Amar y cuidar toda la vida humana

Mons. Julián López    Queridos diocesanos: 

El día 26 de marzo, solemnidad este año de la Anunciación del Señor al caer el 25 en domingo de Cuaresma, dedicaremos nuestra oración y otros actos a la promoción y defensa de la vida humana. Dos noticias recientes, sin conexión aparente entre sí, me mueven a compartir esta reflexión. La primera noticia, del día 2 de marzo, se refería a la “indignación mundial” provocada por un artículo publicado por dos filósofos italianos defendiendo que no hay diferencia entre un feto y un recién nacido y justificando, por tanto, lo que llaman “aborto postparto” y que podría estar permitido en los mismos supuestos en que lo está el aborto o cuando el nacido presenta anomalías graves, y en este caso sería también una forma eutanasia. La segunda noticia, el día 8, lamentaba que no se haya podido revelar lo que distingue al hombre de los simios, una vez que se ha logrado descifrar el genoma del gorila, el único gran simio del que se desconocía la secuencia de cromosomas. En ambas noticias veo hay una coincidencia de fondo. Es esa especie de obsesión por ignorar la esencia de la vida humana, aquello por lo que el ser humano es persona y sujeto de derechos, el primero de los cuales es la vida misma. 

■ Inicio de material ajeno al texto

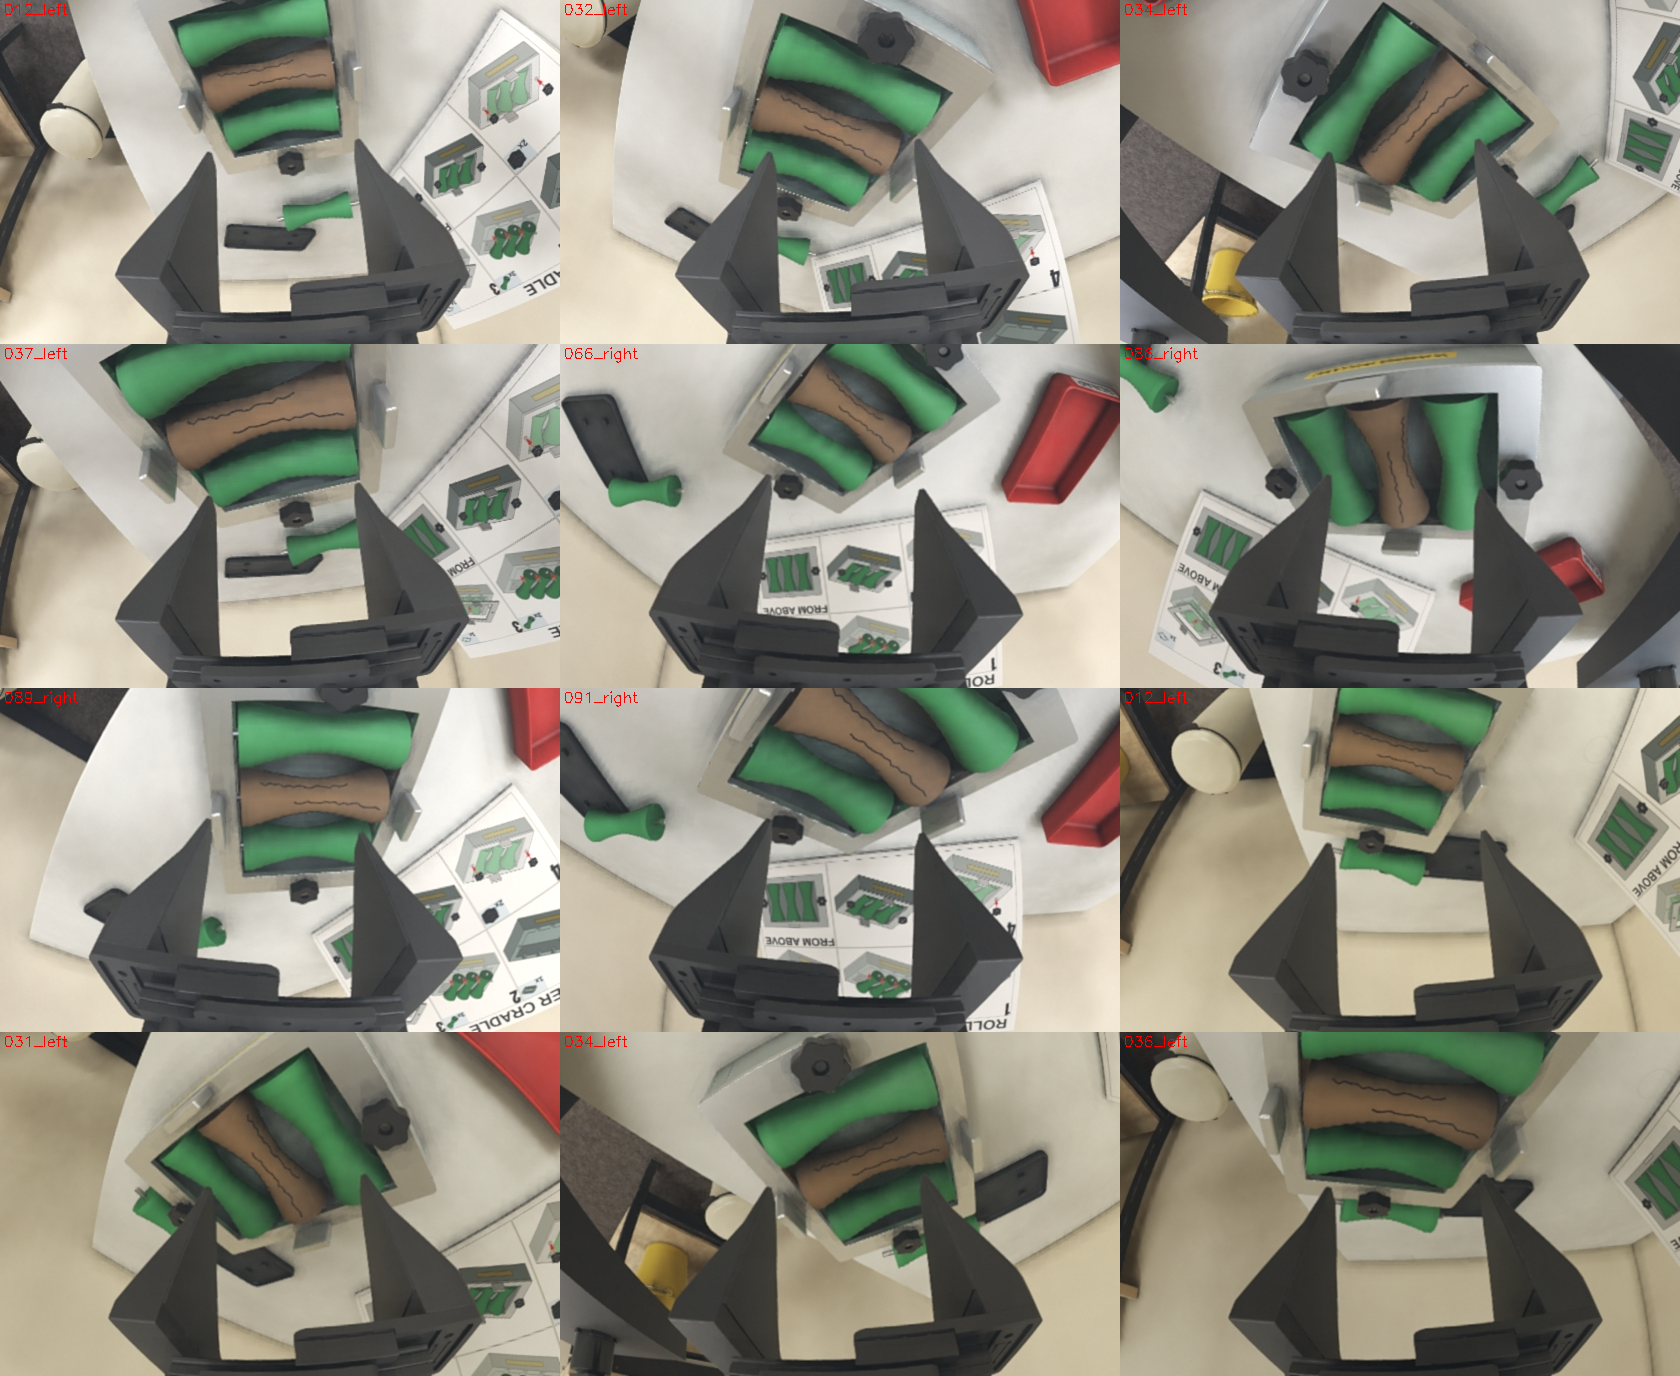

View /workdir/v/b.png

La primera noticia ha producido gran escándalo porque lo que han llamado “aborto post parto” es un infanticidio y, sin embargo, abre camino a la idea de que no todo ser humano es persona sino cuando este alcanza un umbral de autonomía, autoconsciencia, etc. Esto es un ejemplo de hacia dónde conducen los planteamientos que no reconocen que hay vida humana desde la concepción y por tanto un nuevo ser personal con derecho a vivir. Los que se han escandalizado ante el infanticidio deberían rechazar también todo aborto procurado del no nacido incluso dentro de las primeras semanas señaladas por algunas leyes. ¿O es que el feto de pocas semanas no tiene categoría de ser humano ni tiene derecho a vivir? ¿Es que cambia la naturaleza de la vida humana por el hecho de estar dentro o fuera del claustro materno, o de tener más o menos semanas de gestación? Establecer plazos para el aborto, lo mismo que poner en cuestión el derecho a vivir del recién nacido que padece un grave daño cerebral -como sucede también con el anciano que padece degeneración cerebral-, es un terrible engaño y una excusa para acabar impunemente con un ser humano. 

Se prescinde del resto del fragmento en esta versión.